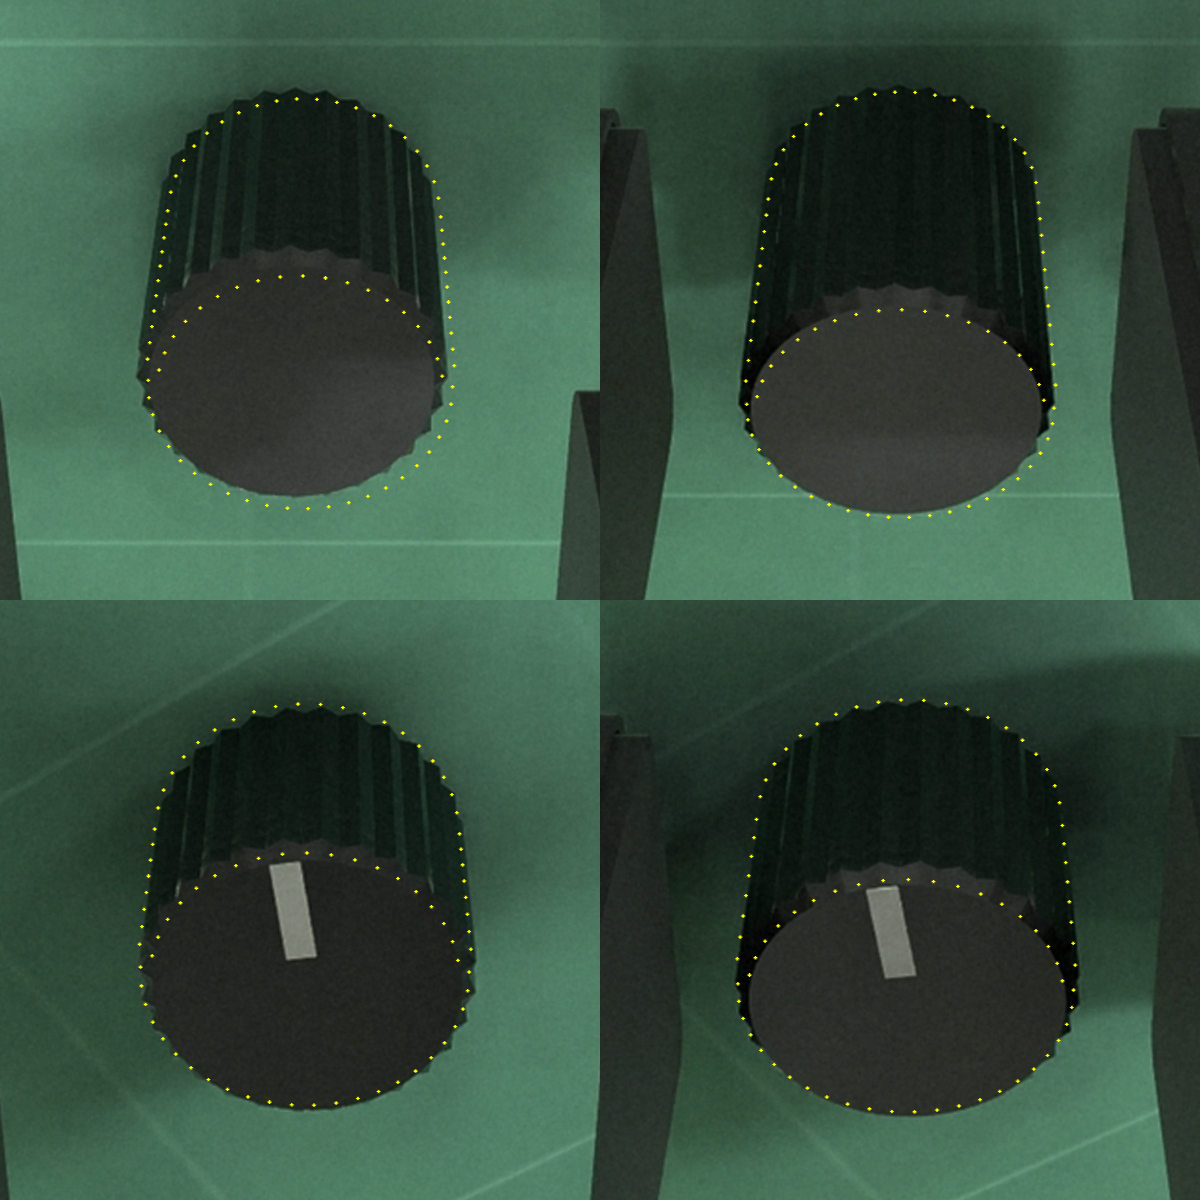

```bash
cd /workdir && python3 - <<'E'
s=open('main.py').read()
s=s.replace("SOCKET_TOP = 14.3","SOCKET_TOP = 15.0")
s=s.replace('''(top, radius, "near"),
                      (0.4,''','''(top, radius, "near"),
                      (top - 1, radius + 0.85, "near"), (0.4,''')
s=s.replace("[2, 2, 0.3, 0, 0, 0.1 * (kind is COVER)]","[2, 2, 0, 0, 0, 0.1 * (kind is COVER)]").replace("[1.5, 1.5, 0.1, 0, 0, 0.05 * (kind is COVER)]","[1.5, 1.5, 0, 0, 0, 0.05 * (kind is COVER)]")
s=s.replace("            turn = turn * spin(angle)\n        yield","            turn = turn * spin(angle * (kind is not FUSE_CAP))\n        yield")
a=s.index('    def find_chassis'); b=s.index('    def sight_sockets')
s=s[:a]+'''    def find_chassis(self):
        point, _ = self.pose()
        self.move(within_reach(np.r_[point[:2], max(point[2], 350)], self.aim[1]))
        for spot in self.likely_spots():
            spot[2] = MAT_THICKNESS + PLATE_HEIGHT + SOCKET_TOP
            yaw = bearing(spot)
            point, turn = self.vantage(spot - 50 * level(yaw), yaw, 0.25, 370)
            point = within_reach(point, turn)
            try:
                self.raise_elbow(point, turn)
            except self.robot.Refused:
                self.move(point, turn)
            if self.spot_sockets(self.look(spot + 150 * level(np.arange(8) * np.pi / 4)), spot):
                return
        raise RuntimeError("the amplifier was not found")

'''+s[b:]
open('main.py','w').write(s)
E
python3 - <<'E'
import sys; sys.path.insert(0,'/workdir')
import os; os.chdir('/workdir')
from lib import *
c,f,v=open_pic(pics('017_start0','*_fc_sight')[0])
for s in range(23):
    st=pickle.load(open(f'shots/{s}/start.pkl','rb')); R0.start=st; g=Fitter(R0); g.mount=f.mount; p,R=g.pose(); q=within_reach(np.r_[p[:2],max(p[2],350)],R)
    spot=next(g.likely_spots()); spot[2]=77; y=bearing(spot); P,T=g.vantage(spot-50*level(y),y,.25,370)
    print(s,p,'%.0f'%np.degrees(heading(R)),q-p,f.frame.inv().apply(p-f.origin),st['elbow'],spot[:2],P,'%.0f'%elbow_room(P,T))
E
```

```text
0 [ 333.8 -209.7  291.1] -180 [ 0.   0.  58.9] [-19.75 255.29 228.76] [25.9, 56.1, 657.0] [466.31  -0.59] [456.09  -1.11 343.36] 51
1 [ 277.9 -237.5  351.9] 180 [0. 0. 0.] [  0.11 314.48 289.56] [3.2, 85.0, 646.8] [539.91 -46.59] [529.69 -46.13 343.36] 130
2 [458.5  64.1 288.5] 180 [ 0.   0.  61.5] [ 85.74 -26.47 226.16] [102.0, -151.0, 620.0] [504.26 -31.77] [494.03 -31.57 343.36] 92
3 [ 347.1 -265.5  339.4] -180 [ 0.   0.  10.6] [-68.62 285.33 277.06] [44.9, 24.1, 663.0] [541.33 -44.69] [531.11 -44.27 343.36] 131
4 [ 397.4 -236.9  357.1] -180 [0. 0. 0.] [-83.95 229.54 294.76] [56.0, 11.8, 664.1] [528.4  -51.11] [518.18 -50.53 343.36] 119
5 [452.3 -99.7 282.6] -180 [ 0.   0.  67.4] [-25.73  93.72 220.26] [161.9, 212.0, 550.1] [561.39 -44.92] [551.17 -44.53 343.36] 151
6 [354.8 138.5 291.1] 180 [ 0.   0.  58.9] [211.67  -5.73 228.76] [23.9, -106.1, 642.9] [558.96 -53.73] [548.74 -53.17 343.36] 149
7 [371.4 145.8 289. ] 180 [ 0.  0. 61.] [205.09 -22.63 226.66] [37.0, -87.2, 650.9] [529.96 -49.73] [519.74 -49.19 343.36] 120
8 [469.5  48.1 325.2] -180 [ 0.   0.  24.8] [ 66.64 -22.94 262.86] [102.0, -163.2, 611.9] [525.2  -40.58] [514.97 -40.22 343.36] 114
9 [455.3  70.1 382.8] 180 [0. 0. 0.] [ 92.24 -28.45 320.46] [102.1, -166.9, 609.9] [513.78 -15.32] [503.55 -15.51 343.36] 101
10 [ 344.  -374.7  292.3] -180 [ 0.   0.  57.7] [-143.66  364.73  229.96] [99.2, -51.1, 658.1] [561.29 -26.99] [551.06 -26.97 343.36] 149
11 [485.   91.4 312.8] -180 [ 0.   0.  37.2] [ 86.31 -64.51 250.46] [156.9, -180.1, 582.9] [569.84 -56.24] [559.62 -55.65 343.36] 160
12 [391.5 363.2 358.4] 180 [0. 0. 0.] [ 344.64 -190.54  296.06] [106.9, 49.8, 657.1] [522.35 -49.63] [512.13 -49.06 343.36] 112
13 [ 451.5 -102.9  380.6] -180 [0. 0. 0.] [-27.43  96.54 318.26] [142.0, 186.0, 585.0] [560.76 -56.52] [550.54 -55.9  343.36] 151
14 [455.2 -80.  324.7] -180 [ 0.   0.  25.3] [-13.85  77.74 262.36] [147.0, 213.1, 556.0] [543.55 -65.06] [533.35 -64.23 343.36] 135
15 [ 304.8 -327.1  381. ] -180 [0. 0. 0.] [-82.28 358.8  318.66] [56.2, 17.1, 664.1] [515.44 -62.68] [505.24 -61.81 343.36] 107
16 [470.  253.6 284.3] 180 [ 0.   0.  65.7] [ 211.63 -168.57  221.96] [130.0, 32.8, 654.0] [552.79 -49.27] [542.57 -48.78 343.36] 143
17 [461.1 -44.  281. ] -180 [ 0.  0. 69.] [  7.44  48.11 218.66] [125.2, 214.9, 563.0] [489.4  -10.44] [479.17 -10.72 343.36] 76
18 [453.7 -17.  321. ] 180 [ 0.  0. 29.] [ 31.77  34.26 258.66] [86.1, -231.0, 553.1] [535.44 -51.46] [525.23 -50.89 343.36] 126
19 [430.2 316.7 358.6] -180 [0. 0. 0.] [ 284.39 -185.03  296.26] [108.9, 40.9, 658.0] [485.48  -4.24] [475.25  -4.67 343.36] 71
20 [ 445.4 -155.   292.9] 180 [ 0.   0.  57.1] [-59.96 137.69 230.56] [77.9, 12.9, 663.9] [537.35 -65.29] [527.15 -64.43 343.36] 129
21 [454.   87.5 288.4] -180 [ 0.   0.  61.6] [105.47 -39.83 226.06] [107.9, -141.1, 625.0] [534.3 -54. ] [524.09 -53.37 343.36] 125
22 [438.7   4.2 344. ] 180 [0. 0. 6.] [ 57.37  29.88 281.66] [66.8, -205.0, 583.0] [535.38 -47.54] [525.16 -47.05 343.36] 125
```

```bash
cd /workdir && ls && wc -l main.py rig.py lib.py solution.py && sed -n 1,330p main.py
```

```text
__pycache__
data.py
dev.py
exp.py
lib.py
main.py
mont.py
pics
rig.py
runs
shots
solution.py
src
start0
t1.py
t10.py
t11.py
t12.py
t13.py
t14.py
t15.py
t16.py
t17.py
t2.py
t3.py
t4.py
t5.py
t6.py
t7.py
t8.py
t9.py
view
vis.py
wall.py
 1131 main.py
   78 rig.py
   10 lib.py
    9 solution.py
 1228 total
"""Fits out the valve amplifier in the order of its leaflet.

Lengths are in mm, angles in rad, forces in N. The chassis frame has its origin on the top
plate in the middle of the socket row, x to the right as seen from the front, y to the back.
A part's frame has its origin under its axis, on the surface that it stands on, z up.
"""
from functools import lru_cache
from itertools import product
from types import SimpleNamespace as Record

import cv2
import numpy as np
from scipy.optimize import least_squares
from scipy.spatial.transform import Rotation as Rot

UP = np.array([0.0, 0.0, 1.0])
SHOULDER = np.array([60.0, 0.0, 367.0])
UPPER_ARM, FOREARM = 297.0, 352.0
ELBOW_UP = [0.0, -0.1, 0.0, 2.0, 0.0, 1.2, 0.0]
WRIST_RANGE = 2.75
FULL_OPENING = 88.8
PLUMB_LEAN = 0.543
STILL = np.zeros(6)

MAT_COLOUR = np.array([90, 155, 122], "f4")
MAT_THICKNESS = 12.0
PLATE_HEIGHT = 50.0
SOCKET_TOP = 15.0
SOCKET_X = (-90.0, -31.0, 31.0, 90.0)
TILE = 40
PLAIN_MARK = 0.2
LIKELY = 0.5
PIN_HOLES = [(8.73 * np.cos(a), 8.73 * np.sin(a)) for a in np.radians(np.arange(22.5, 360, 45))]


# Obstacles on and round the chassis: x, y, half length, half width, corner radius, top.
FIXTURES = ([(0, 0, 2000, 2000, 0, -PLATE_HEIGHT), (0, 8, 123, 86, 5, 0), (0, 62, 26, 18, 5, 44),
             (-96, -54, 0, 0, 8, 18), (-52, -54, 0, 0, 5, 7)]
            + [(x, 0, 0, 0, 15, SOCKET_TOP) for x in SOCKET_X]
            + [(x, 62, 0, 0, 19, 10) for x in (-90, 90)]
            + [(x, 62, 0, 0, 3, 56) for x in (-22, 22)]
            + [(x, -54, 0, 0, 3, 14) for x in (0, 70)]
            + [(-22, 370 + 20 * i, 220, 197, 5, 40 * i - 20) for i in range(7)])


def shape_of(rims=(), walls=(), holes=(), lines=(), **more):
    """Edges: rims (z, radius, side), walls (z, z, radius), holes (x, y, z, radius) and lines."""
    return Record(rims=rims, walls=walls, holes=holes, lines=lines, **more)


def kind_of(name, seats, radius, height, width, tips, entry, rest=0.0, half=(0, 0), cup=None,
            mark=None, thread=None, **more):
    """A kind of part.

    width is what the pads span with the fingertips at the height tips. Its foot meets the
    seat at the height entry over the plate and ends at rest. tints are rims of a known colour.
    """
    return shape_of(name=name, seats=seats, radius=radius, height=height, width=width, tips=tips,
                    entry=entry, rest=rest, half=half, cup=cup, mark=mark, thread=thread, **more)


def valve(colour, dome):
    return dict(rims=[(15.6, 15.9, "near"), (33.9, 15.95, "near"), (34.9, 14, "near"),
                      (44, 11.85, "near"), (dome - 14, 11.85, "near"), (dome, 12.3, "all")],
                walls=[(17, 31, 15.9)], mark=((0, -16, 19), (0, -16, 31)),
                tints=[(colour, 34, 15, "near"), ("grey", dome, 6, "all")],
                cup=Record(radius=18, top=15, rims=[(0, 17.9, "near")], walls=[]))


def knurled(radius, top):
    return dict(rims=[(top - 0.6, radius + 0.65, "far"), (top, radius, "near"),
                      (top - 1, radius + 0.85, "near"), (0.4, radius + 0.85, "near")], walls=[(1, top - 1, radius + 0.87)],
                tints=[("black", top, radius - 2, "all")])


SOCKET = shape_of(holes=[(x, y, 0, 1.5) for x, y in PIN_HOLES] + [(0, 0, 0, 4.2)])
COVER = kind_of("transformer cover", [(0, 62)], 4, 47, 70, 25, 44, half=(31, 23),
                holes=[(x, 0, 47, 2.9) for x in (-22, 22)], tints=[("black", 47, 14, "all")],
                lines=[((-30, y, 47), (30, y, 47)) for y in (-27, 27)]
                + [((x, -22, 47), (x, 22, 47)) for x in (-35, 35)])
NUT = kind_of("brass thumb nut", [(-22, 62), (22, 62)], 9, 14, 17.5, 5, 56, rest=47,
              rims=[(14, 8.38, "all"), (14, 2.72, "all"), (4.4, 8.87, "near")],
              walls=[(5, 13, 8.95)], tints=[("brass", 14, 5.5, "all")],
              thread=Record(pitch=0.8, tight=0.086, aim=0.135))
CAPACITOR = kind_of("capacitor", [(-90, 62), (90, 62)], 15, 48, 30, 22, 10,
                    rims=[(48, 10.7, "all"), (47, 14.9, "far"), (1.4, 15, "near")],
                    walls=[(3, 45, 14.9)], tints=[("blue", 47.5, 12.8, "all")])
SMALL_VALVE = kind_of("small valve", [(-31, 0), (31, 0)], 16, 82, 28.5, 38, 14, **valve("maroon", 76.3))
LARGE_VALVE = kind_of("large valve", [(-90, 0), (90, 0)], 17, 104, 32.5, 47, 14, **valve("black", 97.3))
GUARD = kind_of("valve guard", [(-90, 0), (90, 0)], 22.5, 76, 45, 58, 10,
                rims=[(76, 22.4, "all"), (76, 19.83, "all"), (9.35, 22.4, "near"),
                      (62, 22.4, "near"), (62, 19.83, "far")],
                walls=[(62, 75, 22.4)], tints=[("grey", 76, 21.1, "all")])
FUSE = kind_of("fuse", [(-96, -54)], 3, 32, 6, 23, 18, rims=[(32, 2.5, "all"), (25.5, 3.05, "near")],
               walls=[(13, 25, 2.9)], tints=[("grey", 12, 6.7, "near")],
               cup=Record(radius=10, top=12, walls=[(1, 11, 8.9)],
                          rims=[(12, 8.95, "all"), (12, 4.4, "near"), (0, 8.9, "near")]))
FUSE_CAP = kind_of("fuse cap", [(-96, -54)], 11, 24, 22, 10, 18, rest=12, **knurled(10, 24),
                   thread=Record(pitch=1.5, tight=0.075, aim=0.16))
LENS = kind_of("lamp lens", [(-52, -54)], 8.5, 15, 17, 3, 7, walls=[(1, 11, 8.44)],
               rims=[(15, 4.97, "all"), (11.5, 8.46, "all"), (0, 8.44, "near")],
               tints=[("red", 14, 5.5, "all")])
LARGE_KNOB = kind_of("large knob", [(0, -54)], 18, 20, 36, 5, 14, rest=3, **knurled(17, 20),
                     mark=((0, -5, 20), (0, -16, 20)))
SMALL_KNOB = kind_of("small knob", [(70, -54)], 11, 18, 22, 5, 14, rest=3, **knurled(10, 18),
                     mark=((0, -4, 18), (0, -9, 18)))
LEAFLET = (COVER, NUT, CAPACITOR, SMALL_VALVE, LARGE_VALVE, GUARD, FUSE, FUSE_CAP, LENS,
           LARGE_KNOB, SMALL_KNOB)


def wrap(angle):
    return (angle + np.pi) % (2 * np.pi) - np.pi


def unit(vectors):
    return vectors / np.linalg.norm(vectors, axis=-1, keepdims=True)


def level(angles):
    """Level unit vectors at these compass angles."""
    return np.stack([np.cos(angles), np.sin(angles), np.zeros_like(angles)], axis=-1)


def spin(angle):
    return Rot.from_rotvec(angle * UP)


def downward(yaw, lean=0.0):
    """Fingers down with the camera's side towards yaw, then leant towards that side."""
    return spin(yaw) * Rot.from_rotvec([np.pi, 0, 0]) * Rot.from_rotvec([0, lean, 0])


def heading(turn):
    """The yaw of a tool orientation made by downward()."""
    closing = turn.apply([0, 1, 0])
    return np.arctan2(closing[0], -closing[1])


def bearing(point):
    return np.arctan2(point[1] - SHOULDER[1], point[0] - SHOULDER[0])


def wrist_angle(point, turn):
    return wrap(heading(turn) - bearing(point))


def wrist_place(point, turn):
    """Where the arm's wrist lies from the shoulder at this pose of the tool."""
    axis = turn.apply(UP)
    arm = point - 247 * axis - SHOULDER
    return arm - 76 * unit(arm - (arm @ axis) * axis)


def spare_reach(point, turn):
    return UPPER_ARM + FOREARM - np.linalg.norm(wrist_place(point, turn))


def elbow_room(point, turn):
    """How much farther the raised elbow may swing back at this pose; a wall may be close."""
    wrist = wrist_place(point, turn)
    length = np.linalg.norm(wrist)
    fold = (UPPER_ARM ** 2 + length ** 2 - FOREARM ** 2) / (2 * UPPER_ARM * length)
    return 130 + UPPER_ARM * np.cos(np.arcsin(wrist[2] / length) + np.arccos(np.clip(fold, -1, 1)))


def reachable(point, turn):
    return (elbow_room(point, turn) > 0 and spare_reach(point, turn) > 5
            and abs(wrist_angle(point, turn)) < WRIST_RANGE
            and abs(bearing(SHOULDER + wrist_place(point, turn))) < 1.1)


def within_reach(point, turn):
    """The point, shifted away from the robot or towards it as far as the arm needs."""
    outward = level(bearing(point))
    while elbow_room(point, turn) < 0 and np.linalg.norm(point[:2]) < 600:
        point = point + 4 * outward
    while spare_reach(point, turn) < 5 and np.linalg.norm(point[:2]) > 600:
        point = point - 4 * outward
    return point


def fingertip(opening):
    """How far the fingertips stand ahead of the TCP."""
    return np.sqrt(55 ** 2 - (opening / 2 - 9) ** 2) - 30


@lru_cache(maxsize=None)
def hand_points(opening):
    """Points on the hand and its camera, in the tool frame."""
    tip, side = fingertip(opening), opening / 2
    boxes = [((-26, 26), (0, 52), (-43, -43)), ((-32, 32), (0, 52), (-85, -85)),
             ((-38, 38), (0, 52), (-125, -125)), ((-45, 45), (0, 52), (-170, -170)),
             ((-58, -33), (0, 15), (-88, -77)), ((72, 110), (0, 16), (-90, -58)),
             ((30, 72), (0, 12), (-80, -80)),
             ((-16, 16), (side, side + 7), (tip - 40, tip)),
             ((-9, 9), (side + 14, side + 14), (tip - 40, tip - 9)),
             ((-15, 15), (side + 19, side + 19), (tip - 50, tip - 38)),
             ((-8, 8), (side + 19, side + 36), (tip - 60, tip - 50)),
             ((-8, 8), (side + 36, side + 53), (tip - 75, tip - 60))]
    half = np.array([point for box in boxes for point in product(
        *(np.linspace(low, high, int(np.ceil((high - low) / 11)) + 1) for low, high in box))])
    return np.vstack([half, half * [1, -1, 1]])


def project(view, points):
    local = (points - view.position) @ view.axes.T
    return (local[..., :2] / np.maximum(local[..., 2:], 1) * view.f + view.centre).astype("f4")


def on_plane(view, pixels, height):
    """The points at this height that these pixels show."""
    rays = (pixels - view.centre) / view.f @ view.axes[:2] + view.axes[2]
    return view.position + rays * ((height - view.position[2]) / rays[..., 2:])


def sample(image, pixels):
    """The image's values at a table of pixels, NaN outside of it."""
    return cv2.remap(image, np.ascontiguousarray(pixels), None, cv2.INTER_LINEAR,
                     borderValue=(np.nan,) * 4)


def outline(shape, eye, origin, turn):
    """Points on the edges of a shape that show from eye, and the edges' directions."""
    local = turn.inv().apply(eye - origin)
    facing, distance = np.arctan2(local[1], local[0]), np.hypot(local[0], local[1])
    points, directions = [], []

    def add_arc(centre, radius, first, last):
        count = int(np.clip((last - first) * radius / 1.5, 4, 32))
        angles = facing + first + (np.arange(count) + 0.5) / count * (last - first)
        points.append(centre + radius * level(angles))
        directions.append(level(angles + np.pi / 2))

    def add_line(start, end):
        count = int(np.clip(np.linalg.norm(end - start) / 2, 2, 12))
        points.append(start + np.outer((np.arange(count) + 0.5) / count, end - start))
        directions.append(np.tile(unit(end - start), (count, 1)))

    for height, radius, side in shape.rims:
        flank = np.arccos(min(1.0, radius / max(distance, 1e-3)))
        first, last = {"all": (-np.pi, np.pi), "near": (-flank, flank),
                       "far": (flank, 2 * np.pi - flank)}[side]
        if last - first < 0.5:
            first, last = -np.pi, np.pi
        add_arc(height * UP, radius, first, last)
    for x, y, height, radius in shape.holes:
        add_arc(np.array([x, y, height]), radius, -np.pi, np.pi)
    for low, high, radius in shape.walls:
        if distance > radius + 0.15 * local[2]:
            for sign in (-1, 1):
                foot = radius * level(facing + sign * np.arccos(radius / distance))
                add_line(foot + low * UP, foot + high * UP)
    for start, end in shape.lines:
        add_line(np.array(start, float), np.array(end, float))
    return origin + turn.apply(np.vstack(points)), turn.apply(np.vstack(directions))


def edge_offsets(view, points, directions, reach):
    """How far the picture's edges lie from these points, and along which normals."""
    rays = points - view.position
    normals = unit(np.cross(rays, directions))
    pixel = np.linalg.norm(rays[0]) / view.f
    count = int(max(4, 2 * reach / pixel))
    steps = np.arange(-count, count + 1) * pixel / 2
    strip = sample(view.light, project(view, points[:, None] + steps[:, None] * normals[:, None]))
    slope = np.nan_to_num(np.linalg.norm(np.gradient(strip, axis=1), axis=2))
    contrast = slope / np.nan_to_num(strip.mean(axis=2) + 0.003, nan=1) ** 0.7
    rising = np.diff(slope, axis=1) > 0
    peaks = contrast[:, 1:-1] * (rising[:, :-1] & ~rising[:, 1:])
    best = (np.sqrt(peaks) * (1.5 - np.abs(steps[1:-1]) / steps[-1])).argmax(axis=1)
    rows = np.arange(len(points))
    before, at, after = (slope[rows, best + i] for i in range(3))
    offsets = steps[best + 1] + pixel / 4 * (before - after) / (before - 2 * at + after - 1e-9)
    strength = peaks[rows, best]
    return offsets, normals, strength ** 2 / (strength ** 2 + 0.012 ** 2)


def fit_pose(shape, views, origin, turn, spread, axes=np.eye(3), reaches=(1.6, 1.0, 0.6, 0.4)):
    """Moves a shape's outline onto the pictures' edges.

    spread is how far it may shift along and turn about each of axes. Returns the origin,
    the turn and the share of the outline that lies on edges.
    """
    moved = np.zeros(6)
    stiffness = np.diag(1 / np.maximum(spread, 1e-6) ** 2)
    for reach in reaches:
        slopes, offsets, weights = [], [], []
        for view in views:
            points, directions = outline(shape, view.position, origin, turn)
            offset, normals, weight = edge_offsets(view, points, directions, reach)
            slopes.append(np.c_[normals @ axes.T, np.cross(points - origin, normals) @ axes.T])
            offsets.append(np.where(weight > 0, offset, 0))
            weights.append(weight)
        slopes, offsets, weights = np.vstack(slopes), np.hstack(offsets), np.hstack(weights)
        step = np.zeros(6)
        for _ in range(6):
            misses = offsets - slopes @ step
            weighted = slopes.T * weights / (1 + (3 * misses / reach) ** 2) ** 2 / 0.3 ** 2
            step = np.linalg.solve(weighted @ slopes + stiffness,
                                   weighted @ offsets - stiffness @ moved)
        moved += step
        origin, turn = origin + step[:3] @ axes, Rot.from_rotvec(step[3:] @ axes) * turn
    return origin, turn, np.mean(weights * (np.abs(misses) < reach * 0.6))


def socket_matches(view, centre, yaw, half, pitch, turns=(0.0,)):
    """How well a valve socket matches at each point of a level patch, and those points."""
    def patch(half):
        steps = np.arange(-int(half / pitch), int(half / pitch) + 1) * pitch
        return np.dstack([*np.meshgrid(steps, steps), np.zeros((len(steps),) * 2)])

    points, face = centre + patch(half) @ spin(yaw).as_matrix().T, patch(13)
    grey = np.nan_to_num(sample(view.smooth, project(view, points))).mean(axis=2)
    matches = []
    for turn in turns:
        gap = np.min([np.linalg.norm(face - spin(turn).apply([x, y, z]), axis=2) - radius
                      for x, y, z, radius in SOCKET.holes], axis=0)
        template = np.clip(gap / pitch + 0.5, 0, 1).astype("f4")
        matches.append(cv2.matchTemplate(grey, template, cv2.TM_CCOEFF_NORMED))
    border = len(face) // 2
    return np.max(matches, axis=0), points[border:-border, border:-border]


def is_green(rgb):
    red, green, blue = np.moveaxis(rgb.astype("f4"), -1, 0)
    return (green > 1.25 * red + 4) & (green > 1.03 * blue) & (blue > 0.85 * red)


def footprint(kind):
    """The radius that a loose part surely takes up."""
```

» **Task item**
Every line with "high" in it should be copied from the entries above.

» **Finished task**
        *(np.linspace(low, high, int(np.ceil((high - low) / 11)) + 1) for low, high in box))])
    for low, high, radius in shape.walls:
                add_line(foot + low * UP, foot + high * UP)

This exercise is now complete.